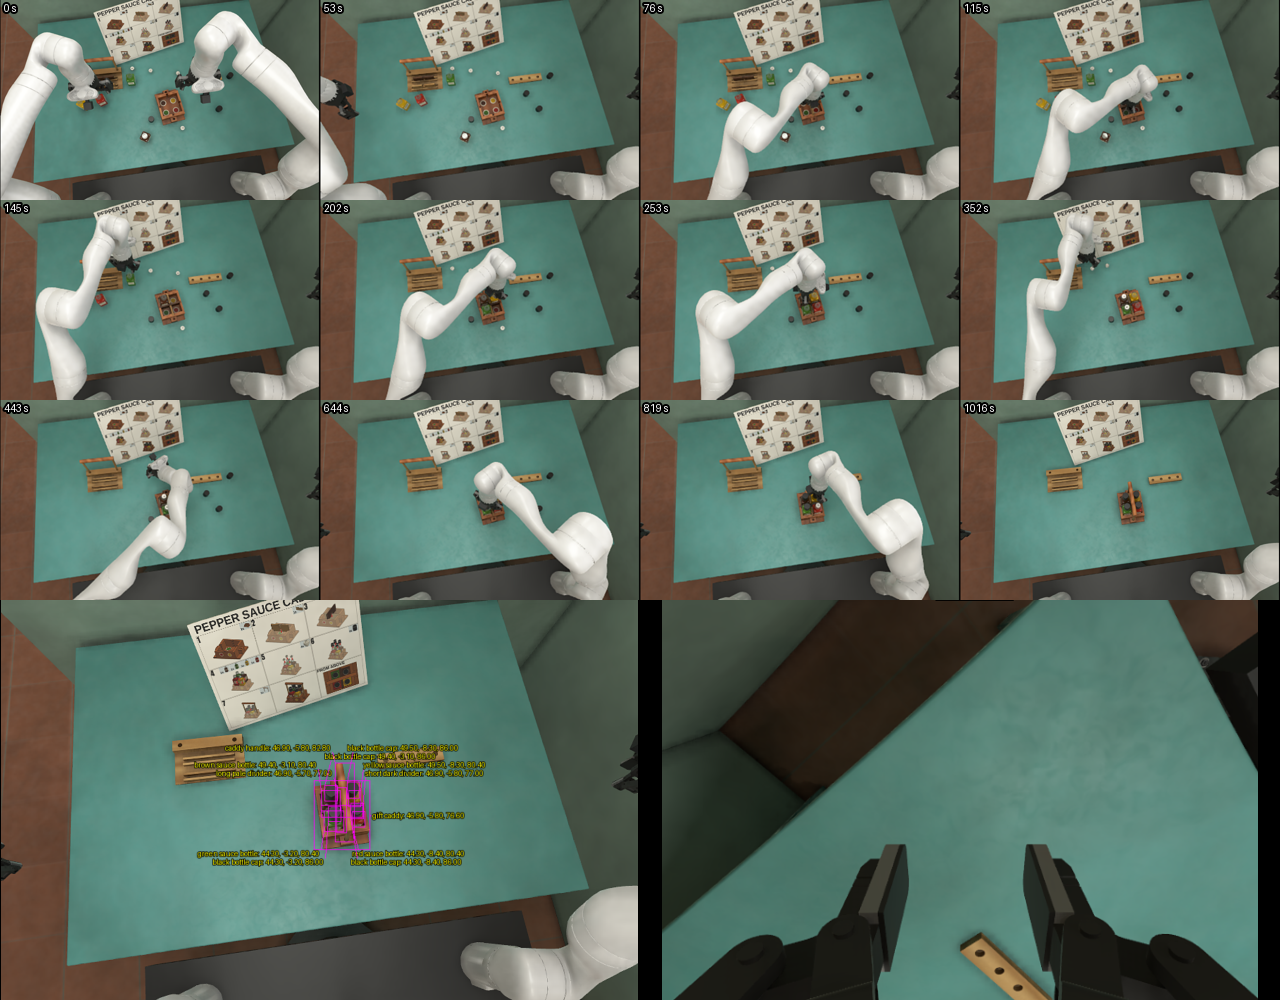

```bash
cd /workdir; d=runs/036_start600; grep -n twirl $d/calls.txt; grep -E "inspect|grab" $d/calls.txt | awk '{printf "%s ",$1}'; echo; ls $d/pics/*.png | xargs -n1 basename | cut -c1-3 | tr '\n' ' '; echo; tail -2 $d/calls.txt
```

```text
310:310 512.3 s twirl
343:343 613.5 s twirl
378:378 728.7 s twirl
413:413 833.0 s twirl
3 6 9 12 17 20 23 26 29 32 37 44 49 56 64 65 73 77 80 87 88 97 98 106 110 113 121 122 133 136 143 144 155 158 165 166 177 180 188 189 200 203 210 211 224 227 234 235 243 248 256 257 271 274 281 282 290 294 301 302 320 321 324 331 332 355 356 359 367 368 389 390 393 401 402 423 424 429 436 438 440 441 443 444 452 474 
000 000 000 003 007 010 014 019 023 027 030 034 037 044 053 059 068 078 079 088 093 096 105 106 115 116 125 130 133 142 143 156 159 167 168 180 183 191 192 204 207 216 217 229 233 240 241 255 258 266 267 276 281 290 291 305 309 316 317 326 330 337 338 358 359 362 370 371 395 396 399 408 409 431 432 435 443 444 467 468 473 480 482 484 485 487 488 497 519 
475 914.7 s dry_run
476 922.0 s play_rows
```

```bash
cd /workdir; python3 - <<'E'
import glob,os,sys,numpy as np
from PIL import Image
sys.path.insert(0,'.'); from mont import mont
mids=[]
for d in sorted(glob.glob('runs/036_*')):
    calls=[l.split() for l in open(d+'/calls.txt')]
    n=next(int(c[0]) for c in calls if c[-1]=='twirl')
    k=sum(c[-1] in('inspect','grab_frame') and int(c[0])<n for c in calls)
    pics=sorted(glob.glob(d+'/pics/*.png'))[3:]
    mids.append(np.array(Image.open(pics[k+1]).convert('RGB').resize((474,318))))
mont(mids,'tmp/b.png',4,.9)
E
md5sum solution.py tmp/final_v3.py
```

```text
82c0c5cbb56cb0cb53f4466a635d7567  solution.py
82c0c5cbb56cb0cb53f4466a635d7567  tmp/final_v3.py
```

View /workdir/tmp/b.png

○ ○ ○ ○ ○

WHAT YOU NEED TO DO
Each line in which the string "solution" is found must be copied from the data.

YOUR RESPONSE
md5sum solution.py tmp/final_v3.py
82c0c5cbb56cb0cb53f4466a635d7567  solution.py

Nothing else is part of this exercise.